Durante a reunião dos ministros de Finanças europeus em Bruxelas, o luxemburguês Jean-Claude Juncker também lamentou o comportamento “irracional” dos mercados, que derrubaram a cotação do euro em resposta aos problemas gregos.

Em 11 anos de existência da união monetária europeia, é a primeira vez que um país precisa de apoio dos demais por causa do seu endividamento. Dois lotes da dívida soberana do país, num valor superior a 8 bilhões de euros cada, vencem em abril e maio e terão de ser refinanciados. Espanha, Portugal e alguns outros países também estão na mira dos investidores.

– Esta é uma situação bastante urgente – disse o ministro sueco Anders Borg, cujo país faz parte da União Europeia, que tem 27 integrantes, mas não está entre os 16 que usam o euro.

– O que vimos até agora não basta. Precisamos de mais passos quando se trata de impostos e (…) gastos, mesmo que eles queiram construir credibilidade no mercado – completou.

Na segunda-feira, ministros da zona do euro haviam informado à Grécia que o país teria de provar diariamente a redução do seu déficit em troca da promessa de apoio recebida de dirigentes da UE na semana passada. Os ministros alertaram também que talvez sejam necessárias medidas adicionais.
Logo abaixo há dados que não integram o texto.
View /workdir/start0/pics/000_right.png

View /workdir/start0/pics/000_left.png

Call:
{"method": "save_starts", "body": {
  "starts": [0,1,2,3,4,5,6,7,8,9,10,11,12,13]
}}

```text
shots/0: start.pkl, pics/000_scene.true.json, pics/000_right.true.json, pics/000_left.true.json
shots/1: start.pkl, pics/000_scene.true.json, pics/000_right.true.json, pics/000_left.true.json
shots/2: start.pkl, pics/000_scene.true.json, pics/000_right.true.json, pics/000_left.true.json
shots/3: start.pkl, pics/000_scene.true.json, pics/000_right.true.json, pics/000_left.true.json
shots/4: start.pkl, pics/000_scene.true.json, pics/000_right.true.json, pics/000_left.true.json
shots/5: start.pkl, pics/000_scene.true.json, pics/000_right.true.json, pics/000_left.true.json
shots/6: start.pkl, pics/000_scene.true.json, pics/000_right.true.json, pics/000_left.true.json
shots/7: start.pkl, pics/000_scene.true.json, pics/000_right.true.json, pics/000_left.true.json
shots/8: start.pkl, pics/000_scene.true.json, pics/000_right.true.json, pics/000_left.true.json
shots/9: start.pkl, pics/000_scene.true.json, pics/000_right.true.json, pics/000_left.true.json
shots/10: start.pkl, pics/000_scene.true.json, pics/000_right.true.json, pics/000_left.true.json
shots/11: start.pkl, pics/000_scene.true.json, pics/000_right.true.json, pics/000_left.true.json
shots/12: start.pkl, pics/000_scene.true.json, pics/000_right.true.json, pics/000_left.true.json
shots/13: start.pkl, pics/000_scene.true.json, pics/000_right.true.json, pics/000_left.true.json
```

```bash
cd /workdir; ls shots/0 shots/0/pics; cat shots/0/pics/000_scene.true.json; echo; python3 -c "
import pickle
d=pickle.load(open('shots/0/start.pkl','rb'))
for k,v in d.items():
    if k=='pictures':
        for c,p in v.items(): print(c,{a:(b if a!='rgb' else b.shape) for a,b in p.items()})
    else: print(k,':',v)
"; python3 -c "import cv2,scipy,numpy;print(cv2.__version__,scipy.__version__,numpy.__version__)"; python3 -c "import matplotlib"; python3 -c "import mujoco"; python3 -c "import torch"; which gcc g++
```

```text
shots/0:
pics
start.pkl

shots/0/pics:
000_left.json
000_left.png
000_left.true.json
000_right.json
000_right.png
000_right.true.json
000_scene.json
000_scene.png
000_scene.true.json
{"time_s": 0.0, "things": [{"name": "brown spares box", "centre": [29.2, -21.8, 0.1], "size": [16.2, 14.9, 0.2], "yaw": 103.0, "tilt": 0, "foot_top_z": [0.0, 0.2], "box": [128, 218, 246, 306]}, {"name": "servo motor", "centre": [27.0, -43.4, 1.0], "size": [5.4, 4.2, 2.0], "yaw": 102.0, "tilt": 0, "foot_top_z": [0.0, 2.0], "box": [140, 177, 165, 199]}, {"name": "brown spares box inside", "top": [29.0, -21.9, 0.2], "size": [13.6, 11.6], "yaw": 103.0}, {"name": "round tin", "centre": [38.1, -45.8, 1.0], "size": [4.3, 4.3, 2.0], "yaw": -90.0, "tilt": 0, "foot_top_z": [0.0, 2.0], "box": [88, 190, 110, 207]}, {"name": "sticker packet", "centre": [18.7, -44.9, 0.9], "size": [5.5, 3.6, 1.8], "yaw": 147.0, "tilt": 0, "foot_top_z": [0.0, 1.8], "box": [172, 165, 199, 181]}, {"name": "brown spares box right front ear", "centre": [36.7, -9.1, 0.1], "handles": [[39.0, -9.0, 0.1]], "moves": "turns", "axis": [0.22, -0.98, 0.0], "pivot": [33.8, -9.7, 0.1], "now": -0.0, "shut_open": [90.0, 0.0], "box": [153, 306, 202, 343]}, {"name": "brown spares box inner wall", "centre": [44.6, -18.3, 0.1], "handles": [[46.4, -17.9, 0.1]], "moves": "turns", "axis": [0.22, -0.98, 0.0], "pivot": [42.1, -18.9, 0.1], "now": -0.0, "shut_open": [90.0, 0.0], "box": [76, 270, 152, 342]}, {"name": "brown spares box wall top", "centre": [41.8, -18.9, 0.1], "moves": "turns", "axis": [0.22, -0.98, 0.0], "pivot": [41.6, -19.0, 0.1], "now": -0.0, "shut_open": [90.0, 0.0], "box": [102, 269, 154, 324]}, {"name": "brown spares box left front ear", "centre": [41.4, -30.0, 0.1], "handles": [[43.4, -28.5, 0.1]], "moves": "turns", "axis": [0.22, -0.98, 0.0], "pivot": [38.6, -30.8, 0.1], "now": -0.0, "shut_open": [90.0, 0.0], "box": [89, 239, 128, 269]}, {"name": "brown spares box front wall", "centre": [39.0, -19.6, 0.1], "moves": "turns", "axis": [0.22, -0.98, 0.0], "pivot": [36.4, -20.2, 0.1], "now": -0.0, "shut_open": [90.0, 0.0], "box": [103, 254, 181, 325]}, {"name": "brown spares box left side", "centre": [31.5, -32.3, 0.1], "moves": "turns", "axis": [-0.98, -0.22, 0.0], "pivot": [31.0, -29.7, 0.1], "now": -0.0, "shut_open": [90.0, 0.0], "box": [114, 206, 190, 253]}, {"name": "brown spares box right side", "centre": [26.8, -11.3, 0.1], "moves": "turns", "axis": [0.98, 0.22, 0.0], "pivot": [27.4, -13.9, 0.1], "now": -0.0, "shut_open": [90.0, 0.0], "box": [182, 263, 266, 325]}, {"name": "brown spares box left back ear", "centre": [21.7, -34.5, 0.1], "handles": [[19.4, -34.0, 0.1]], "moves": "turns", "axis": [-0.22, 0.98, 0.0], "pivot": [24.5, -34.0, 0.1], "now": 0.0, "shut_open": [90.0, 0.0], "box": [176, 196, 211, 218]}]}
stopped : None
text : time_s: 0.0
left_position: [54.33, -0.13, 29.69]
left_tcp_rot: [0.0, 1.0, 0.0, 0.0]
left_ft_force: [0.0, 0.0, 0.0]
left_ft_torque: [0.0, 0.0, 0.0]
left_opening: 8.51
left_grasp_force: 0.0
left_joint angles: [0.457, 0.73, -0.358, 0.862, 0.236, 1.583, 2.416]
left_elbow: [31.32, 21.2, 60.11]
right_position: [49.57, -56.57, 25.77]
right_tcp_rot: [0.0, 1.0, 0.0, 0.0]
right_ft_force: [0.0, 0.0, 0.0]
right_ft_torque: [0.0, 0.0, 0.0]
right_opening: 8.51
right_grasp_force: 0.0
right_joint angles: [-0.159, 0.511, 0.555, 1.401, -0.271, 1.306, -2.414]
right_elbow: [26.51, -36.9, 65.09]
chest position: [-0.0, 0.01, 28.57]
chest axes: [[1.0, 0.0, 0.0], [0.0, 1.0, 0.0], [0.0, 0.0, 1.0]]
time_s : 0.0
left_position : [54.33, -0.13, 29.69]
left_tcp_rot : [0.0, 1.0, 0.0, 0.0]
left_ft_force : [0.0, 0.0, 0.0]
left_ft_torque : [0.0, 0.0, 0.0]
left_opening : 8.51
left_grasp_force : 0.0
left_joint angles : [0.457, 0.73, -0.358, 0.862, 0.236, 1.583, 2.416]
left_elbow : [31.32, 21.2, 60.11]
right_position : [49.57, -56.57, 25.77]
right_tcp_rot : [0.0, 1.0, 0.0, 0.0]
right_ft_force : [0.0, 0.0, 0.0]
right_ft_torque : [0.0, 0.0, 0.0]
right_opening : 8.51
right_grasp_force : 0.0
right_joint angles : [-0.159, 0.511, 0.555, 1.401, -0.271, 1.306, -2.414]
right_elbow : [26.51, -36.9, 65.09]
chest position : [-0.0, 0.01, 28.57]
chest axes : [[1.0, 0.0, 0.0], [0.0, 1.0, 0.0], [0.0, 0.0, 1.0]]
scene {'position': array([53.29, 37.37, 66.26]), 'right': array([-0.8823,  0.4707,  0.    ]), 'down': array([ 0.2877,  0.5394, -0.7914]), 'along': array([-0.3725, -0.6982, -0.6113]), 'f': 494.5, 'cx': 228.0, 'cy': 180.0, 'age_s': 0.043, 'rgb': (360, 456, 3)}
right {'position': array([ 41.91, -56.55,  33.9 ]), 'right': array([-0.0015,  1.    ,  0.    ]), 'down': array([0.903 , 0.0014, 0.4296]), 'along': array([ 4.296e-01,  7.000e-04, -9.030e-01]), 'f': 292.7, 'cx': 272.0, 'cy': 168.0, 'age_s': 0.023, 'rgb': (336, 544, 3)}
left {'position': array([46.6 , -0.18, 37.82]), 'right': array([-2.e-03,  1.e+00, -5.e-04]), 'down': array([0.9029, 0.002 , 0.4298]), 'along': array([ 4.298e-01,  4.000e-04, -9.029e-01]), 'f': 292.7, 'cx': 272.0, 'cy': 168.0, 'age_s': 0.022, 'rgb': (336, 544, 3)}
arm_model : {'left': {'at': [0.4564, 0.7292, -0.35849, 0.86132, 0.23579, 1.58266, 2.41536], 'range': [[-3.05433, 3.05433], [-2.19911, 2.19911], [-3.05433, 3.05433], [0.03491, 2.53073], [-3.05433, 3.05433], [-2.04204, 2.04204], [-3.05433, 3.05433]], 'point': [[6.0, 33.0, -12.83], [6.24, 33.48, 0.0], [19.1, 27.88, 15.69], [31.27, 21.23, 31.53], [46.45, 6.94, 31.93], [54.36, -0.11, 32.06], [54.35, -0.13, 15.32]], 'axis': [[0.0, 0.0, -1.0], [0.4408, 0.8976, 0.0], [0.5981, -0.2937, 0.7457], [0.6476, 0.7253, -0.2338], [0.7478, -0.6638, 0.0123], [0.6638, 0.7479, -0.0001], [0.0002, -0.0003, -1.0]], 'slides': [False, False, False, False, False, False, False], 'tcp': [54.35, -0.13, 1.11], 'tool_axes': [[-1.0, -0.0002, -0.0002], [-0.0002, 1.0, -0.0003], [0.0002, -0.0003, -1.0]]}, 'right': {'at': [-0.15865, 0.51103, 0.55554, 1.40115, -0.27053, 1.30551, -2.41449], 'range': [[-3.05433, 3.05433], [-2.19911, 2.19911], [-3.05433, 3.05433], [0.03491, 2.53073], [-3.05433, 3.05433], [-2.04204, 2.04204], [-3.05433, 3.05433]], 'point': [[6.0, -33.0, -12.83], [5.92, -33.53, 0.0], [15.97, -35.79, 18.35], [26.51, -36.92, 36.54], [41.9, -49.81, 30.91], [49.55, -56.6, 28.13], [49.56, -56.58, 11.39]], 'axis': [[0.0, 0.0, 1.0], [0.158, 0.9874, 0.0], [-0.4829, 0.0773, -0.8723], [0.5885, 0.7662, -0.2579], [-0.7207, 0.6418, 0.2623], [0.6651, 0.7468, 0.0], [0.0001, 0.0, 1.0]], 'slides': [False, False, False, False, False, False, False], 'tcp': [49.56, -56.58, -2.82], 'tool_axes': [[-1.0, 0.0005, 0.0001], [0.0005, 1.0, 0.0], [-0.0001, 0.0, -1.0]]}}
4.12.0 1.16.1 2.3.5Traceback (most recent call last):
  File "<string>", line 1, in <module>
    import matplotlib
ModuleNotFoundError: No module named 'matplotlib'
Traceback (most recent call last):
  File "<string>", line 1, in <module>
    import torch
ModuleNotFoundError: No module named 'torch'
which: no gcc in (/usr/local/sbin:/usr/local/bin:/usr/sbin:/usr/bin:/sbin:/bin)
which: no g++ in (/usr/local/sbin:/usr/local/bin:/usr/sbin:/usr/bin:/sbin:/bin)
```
– A chave não é os próximos 30 dias. É o que acontece hoje, amanhã, depois de amanhã – disse a ministra francesa da Economia, Christine Lagarde.

– O que todos queremos que aconteça (…) é a implementação do plano grego que aprovamos e que será confirmado hoje – acrescentou.

A Grécia já anunciou aumento do imposto sobre combustíveis, reduções no salário do funcionalismo público e reformas previdenciárias, o que gerou protestos populares. O país terá de reduzir seu déficit até 2012 de 12,7% para menos de 3% do PIB, começando com um corte de quatro pontos neste ano.

Parte do problema da Grécia é recuperar a credibilidade depois de anos divulgando dados financeiros que, segundo o sueco Borg, eram “basicamente fraudulentos”.

Na reunião de segunda-feira, o ministro grego das Finanças, George Papaconstantinou, pediu paciência e sugeriu que talvez o apoio político verbal manifestado por líderes da UE não baste para conter as especulações do mercado.